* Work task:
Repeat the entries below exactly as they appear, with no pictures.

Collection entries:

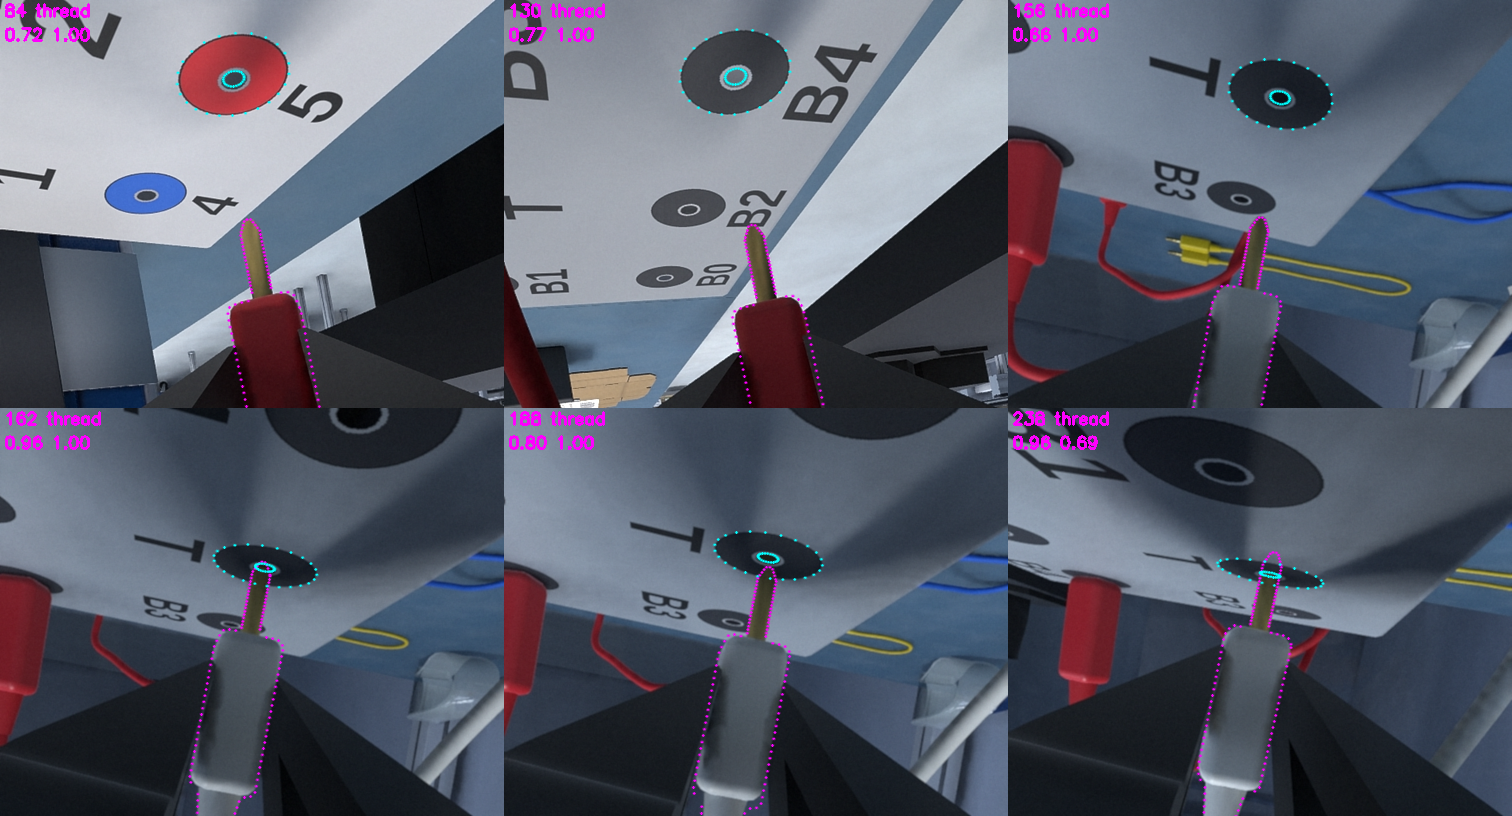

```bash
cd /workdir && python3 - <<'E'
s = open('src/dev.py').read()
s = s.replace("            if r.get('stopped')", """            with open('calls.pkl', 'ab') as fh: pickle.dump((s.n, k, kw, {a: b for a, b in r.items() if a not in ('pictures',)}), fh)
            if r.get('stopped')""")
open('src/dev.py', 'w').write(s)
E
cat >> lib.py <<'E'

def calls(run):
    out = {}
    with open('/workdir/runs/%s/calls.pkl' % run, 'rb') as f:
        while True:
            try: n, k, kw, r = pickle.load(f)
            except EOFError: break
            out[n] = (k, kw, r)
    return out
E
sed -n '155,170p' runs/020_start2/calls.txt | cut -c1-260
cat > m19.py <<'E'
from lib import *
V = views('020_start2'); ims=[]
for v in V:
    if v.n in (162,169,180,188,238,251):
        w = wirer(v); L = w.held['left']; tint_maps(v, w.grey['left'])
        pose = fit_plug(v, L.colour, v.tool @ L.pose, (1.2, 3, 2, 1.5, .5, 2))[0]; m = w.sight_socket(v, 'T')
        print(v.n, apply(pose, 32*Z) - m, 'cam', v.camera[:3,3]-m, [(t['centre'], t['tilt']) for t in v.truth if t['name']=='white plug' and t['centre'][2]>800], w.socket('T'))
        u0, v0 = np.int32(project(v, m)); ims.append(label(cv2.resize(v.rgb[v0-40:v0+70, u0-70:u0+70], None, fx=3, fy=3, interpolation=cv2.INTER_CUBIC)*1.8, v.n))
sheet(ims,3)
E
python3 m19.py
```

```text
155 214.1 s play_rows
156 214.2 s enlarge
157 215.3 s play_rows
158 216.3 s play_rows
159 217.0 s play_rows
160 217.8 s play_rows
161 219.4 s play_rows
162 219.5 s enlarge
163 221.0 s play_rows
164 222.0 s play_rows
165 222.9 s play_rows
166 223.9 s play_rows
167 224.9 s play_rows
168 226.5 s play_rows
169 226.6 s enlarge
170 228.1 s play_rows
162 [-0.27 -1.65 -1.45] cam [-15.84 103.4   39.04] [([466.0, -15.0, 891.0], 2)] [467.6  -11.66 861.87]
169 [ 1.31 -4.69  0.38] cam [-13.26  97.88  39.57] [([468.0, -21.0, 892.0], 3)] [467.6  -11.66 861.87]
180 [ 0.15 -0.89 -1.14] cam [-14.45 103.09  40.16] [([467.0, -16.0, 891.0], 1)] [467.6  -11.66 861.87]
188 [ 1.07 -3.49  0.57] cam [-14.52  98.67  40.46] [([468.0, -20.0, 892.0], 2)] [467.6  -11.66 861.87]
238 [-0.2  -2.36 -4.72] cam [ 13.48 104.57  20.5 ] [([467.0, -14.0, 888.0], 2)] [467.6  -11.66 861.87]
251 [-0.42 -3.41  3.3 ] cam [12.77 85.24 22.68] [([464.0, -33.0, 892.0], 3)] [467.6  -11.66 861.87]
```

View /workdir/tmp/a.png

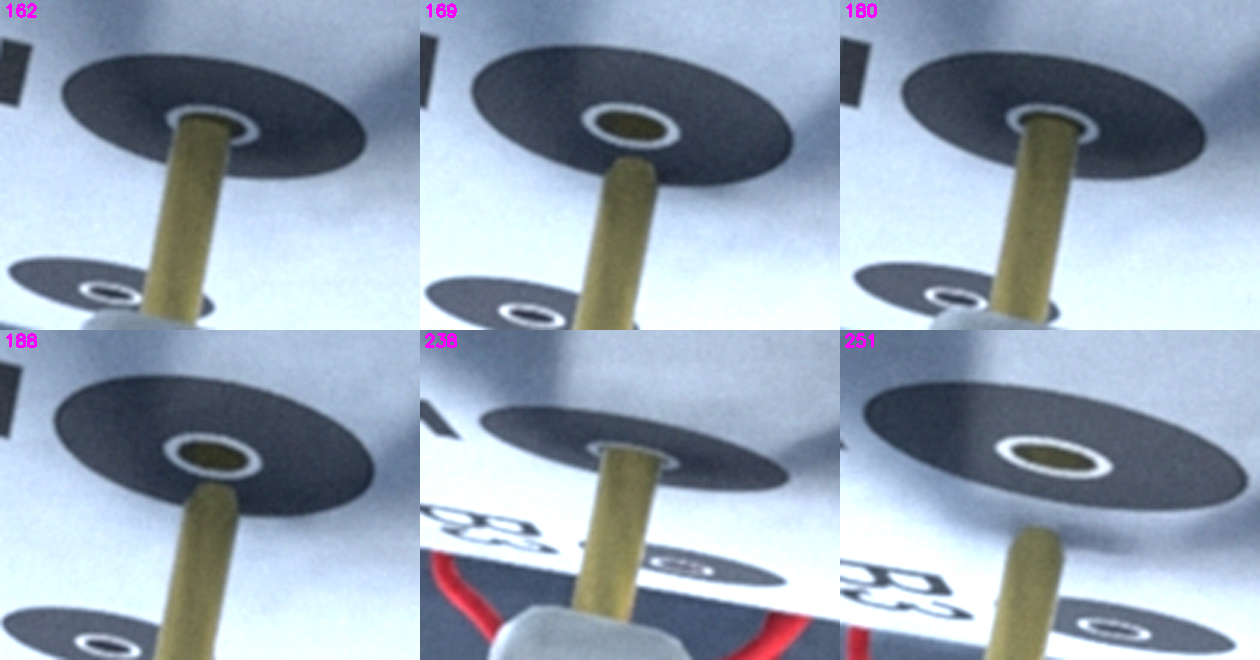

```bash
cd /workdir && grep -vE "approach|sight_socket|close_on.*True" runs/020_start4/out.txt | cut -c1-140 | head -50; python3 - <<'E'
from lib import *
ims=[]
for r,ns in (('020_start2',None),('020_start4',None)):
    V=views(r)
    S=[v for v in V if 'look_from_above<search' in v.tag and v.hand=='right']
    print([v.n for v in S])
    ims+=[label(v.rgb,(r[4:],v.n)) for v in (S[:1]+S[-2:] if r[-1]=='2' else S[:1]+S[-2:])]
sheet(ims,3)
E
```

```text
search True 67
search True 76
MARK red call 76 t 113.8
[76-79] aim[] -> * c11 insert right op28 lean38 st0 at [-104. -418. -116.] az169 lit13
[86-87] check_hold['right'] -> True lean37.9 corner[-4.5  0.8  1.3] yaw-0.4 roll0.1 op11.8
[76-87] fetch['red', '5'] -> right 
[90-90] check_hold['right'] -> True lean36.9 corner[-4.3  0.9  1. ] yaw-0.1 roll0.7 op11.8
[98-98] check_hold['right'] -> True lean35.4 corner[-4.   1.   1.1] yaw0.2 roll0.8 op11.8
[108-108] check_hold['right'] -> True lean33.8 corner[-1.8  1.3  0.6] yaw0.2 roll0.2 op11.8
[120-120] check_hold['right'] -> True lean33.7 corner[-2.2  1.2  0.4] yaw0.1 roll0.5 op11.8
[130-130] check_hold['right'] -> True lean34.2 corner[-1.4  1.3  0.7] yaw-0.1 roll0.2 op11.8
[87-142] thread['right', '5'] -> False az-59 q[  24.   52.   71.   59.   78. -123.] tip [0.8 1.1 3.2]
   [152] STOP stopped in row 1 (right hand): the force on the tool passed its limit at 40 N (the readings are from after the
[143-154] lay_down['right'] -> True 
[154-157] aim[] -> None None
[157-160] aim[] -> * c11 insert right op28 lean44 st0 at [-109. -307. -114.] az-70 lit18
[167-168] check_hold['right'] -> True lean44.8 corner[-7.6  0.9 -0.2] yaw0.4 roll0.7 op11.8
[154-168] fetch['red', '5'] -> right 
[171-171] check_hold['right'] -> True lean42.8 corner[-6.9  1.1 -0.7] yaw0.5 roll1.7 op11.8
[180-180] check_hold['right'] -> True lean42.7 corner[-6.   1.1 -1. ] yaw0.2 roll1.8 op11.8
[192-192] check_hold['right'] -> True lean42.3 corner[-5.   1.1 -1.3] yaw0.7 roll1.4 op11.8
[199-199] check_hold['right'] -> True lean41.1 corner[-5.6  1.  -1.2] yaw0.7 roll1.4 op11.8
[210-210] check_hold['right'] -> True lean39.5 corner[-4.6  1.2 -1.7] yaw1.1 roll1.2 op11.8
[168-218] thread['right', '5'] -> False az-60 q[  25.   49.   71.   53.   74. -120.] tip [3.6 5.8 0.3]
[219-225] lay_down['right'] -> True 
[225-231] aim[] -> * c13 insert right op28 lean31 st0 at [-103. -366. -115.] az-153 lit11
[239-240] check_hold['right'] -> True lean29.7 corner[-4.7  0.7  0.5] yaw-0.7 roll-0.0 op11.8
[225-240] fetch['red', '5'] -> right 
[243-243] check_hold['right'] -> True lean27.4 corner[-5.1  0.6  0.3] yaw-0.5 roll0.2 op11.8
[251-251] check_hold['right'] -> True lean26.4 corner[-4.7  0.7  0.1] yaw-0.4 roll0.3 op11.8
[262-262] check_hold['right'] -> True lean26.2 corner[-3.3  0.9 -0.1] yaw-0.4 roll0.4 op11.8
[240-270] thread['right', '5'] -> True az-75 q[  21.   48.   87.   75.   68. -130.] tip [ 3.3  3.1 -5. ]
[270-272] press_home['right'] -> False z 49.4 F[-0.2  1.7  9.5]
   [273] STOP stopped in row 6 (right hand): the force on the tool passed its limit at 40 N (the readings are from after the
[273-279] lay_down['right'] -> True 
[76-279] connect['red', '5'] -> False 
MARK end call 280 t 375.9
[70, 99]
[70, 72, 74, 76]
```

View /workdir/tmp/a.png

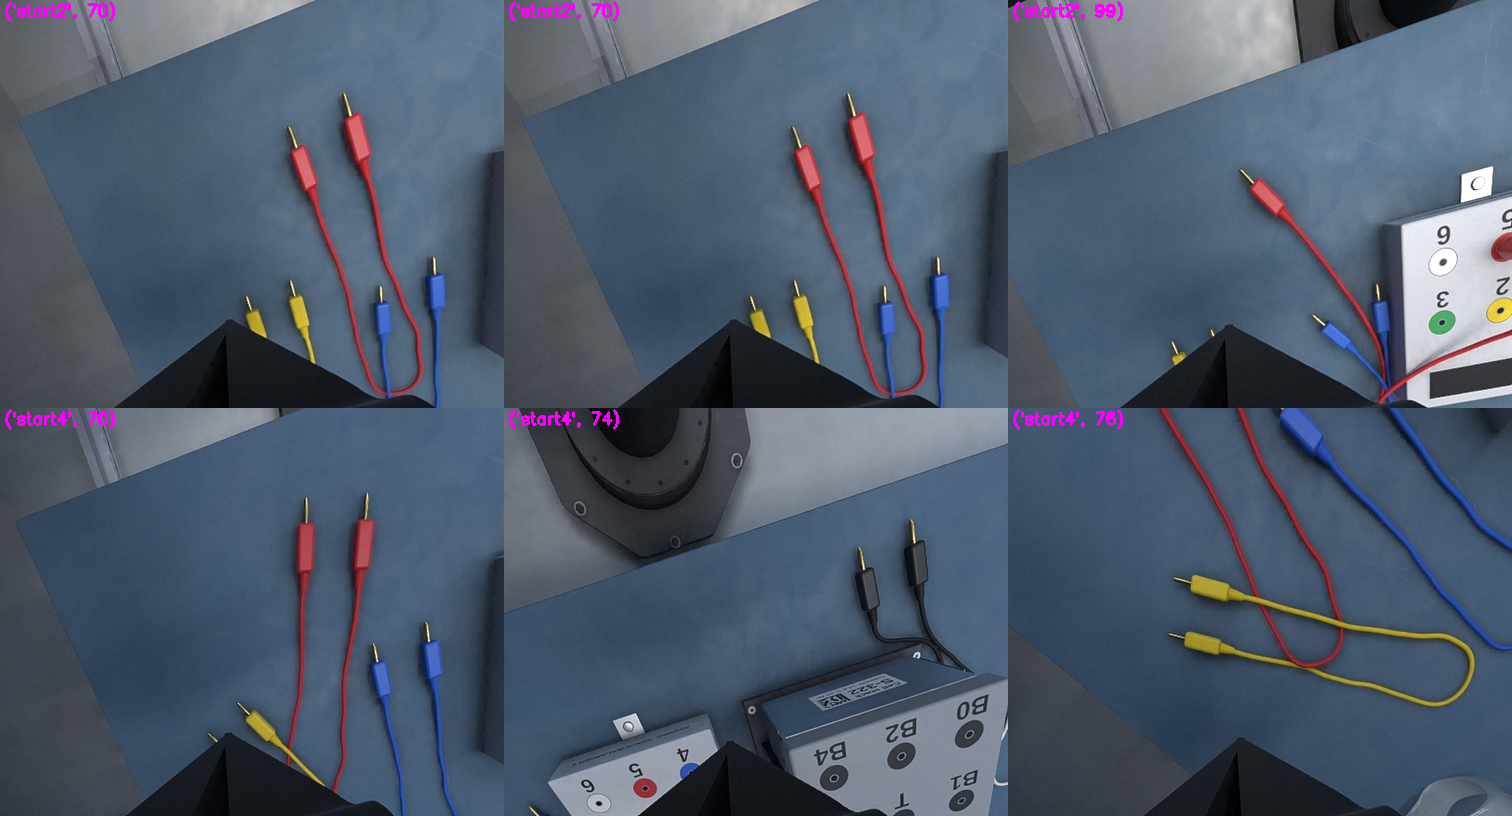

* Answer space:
```bash
cd /workdir && python3 - <<'E'
s = open('src/dev.py').read()
s = s.replace("            if r.get('stopped')", """            with open('calls.pkl', 'ab') as fh: pickle.dump((s.n, k, kw, {a: b for a, b in r.items() if a not in ('pictures',)}), fh)
            if r.get('stopped')""")
open('src/dev.py', 'w').write(s)
E
cat >> lib.py <<'E'

def calls(run):
    out = {}
    with open('/workdir/runs/%s/calls.pkl' % run, 'rb') as f:
        while True:
            try: n, k, kw, r = pickle.load(f)
            except EOFError: break
            out[n] = (k, kw, r)
    return out
E
sed -n '155,170p' runs/020_start2/calls.txt | cut -c1-260
cat > m19.py <<'E'
from lib import *
V = views('020_start2'); ims=[]
for v in V:
    if v.n in (162,169,180,188,238,251):
        w = wirer(v); L = w.held['left']; tint_maps(v, w.grey['left'])
        pose = fit_plug(v, L.colour, v.tool @ L.pose, (1.2, 3, 2, 1.5, .5, 2))[0]; m = w.sight_socket(v, 'T')
        print(v.n, apply(pose, 32*Z) - m, 'cam', v.camera[:3,3]-m, [(t['centre'], t['tilt']) for t in v.truth if t['name']=='white plug' and t['centre'][2]>800], w.socket('T'))
        u0, v0 = np.int32(project(v, m)); ims.append(label(cv2.resize(v.rgb[v0-40:v0+70, u0-70:u0+70], None, fx=3, fy=3, interpolation=cv2.INTER_CUBIC)*1.8, v.n))
sheet(ims,3)
E
python3 m19.py
```

```text
155 214.1 s play_rows
156 214.2 s enlarge
157 215.3 s play_rows
158 216.3 s play_rows
159 217.0 s play_rows
160 217.8 s play_rows
161 219.4 s play_rows
162 219.5 s enlarge
163 221.0 s play_rows
164 222.0 s play_rows
165 222.9 s play_rows
166 223.9 s play_rows
167 224.9 s play_rows
168 226.5 s play_rows
169 226.6 s enlarge
170 228.1 s play_rows
162 [-0.27 -1.65 -1.45] cam [-15.84 103.4   39.04] [([466.0, -15.0, 891.0], 2)] [467.6  -11.66 861.87]
169 [ 1.31 -4.69  0.38] cam [-13.26  97.88  39.57] [([468.0, -21.0, 892.0], 3)] [467.6  -11.66 861.87]
180 [ 0.15 -0.89 -1.14] cam [-14.45 103.09  40.16] [([467.0, -16.0, 891.0], 1)] [467.6  -11.66 861.87]
188 [ 1.07 -3.49  0.57] cam [-14.52  98.67  40.46] [([468.0, -20.0, 892.0], 2)] [467.6  -11.66 861.87]
238 [-0.2  -2.36 -4.72] cam [ 13.48 104.57  20.5 ] [([467.0, -14.0, 888.0], 2)] [467.6  -11.66 861.87]
251 [-0.42 -3.41  3.3 ] cam [12.77 85.24 22.68] [([464.0, -33.0, 892.0], 3)] [467.6  -11.66 861.87]
```

View /workdir/tmp/a.png


```bash
cd /workdir && grep -vE "approach|sight_socket|close_on.*True" runs/020_start4/out.txt | cut -c1-140 | head -50; python3 - <<'E'
from lib import *
ims=[]
for r,ns in (('020_start2',None),('020_start4',None)):
    V=views(r)
    S=[v for v in V if 'look_from_above<search' in v.tag and v.hand=='right']
    print([v.n for v in S])
    ims+=[label(v.rgb,(r[4:],v.n)) for v in (S[:1]+S[-2:] if r[-1]=='2' else S[:1]+S[-2:])]
sheet(ims,3)
E
```

```text
search True 67
search True 76
MARK red call 76 t 113.8
[76-79] aim[] -> * c11 insert right op28 lean38 st0 at [-104. -418. -116.] az169 lit13
[86-87] check_hold['right'] -> True lean37.9 corner[-4.5  0.8  1.3] yaw-0.4 roll0.1 op11.8
[76-87] fetch['red', '5'] -> right 
[90-90] check_hold['right'] -> True lean36.9 corner[-4.3  0.9  1. ] yaw-0.1 roll0.7 op11.8
[98-98] check_hold['right'] -> True lean35.4 corner[-4.   1.   1.1] yaw0.2 roll0.8 op11.8
[108-108] check_hold['right'] -> True lean33.8 corner[-1.8  1.3  0.6] yaw0.2 roll0.2 op11.8
[120-120] check_hold['right'] -> True lean33.7 corner[-2.2  1.2  0.4] yaw0.1 roll0.5 op11.8
[130-130] check_hold['right'] -> True lean34.2 corner[-1.4  1.3  0.7] yaw-0.1 roll0.2 op11.8
[87-142] thread['right', '5'] -> False az-59 q[  24.   52.   71.   59.   78. -123.] tip [0.8 1.1 3.2]
   [152] STOP stopped in row 1 (right hand): the force on the tool passed its limit at 40 N (the readings are from after the
[143-154] lay_down['right'] -> True 
[154-157] aim[] -> None None
[157-160] aim[] -> * c11 insert right op28 lean44 st0 at [-109. -307. -114.] az-70 lit18
[167-168] check_hold['right'] -> True lean44.8 corner[-7.6  0.9 -0.2] yaw0.4 roll0.7 op11.8
[154-168] fetch['red', '5'] -> right 
[171-171] check_hold['right'] -> True lean42.8 corner[-6.9  1.1 -0.7] yaw0.5 roll1.7 op11.8
[180-180] check_hold['right'] -> True lean42.7 corner[-6.   1.1 -1. ] yaw0.2 roll1.8 op11.8
[192-192] check_hold['right'] -> True lean42.3 corner[-5.   1.1 -1.3] yaw0.7 roll1.4 op11.8
[199-199] check_hold['right'] -> True lean41.1 corner[-5.6  1.  -1.2] yaw0.7 roll1.4 op11.8
[210-210] check_hold['right'] -> True lean39.5 corner[-4.6  1.2 -1.7] yaw1.1 roll1.2 op11.8
[168-218] thread['right', '5'] -> False az-60 q[  25.   49.   71.   53.   74. -120.] tip [3.6 5.8 0.3]
[219-225] lay_down['right'] -> True 
[225-231] aim[] -> * c13 insert right op28 lean31 st0 at [-103. -366. -115.] az-153 lit11
[239-240] check_hold['right'] -> True lean29.7 corner[-4.7  0.7  0.5] yaw-0.7 roll-0.0 op11.8
[225-240] fetch['red', '5'] -> right 
[243-243] check_hold['right'] -> True lean27.4 corner[-5.1  0.6  0.3] yaw-0.5 roll0.2 op11.8
[251-251] check_hold['right'] -> True lean26.4 corner[-4.7  0.7  0.1] yaw-0.4 roll0.3 op11.8
[262-262] check_hold['right'] -> True lean26.2 corner[-3.3  0.9 -0.1] yaw-0.4 roll0.4 op11.8
[240-270] thread['right', '5'] -> True az-75 q[  21.   48.   87.   75.   68. -130.] tip [ 3.3  3.1 -5. ]
[270-272] press_home['right'] -> False z 49.4 F[-0.2  1.7  9.5]
   [273] STOP stopped in row 6 (right hand): the force on the tool passed its limit at 40 N (the readings are from after the
[273-279] lay_down['right'] -> True 
[76-279] connect['red', '5'] -> False 
MARK end call 280 t 375.9
[70, 99]
[70, 72, 74, 76]
```

View /workdir/tmp/a.png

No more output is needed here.